9. (U) As if reading from the same script, representatives 
from the Ministry of Industry, Ministry of Labor, the 
National Assembly and the business community repeat to anyone 
who will listen the message that the FTA is the panacea that 
will rescue and reinvigorate Bahrain's textile/garment 
industry.  The rapidly spreading urban legend maintains that 
FTA's zero tariffs and TPLs will not only compensate for 
Bahrain's higher costs of production--including highest labor 
costs in the region--to make Bahrain's products highly 
competitive in the post-quota marketplace, but will even 
cause the sector to grow and generate new jobs.  Members of 
the Bahrain Chamber of Commerce and Industry Textiles 
Committee (Garment Section) expect that companies that closed 
because they were uncompetitive would be revived and would 
thrive in a post-FTA world.  That Bahrain's garment 
manufacturers tend to use third-country cloth that would not 
meet yarn-forward tests does not enter into the equation. 

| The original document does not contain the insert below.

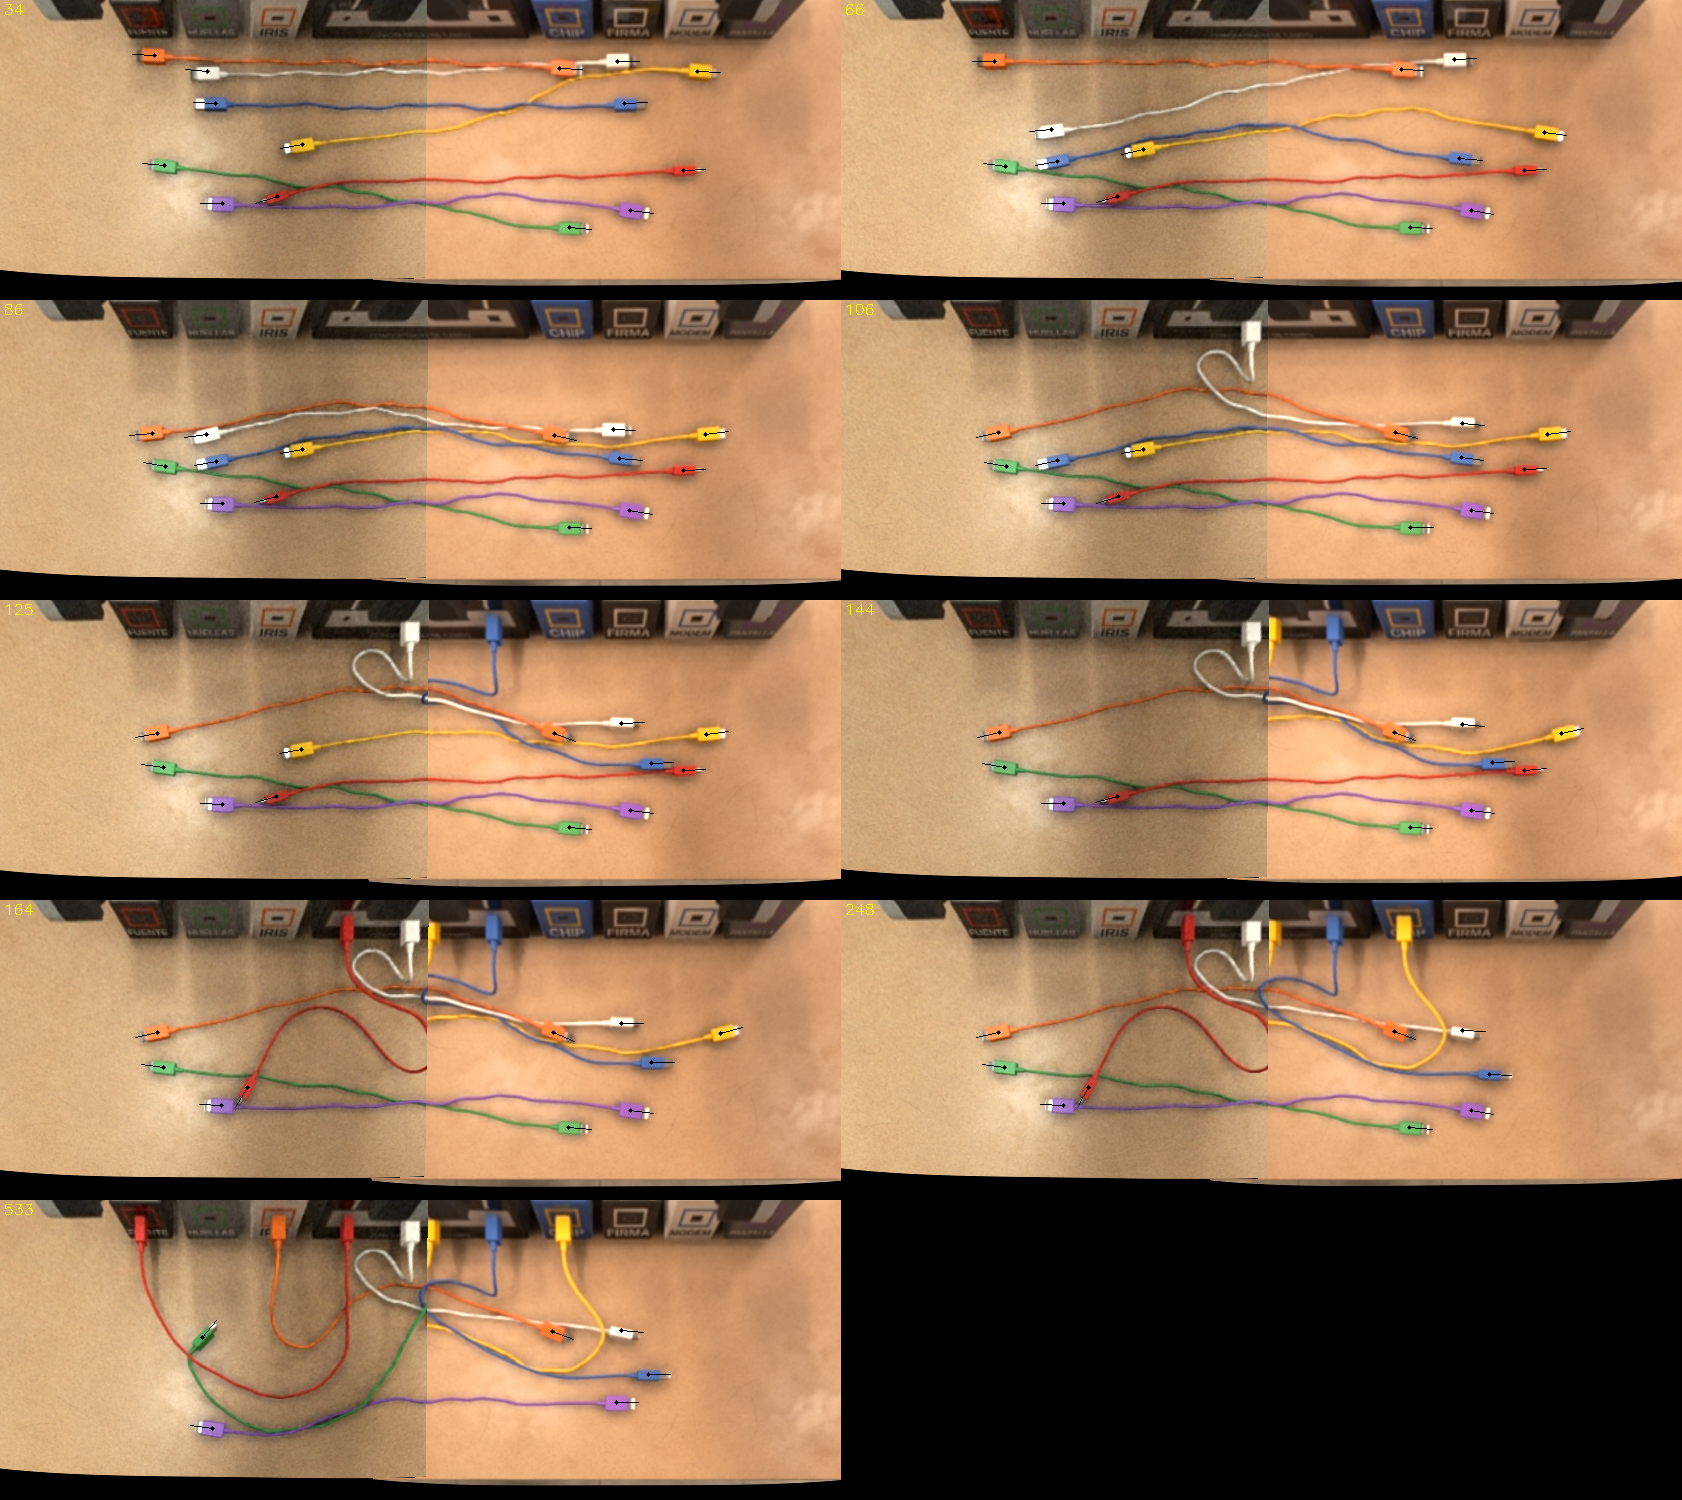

Instead, there is an unfounded expectation that FTA will make 
a powerhouse out of Bahrain's garment industry and in so 
doing will magically free Bahrain of its unemployment-related 
social ills.  Emboffs have heard these same fables repeated 
to congressional staffers, FTA negotiators, and in private 
meetings. 
 
10. (U) EconOff often discussed with MOFNE officials the need 
for public outreach to explain what FTA can and cannot do and 
to rein in unreasonable expectations.  May 3, MOFNE Director 
of Economic Relations Yousif Humood addressed the Bahrain 
Chamber of Commerce and Industry.  EconFSN, who attended the 
open session, reported that even after this forum, the public 
still harbors many misconceptions and questions about FTA. 
 
------- 
COMMENT 
------- 
 
11. (SBU/NF) On insurance, U.S. companies' perspectives and 
their interests in the region indicate that we need to push 
harder for an agency model in Bahrain's insurance law as well 
as quicker transition to openining the sector. 
Post firmly believes that backing down on our Government 
Procurement entities list is inadvisable because the optics 
are atrocious and would ultimately have implications for 
future Gulf FTAs. Based on our survey, anectotal evidence at 
the microeconomic level does not support the GOB Market 
Access stance on cars.  We recommend sustaining our position. 
Textile hysteria needs to be calmed, both to conclude the 
chapter and to give FTA implementation a reasonable chance 
for public perception of economic success.  END COMMENT.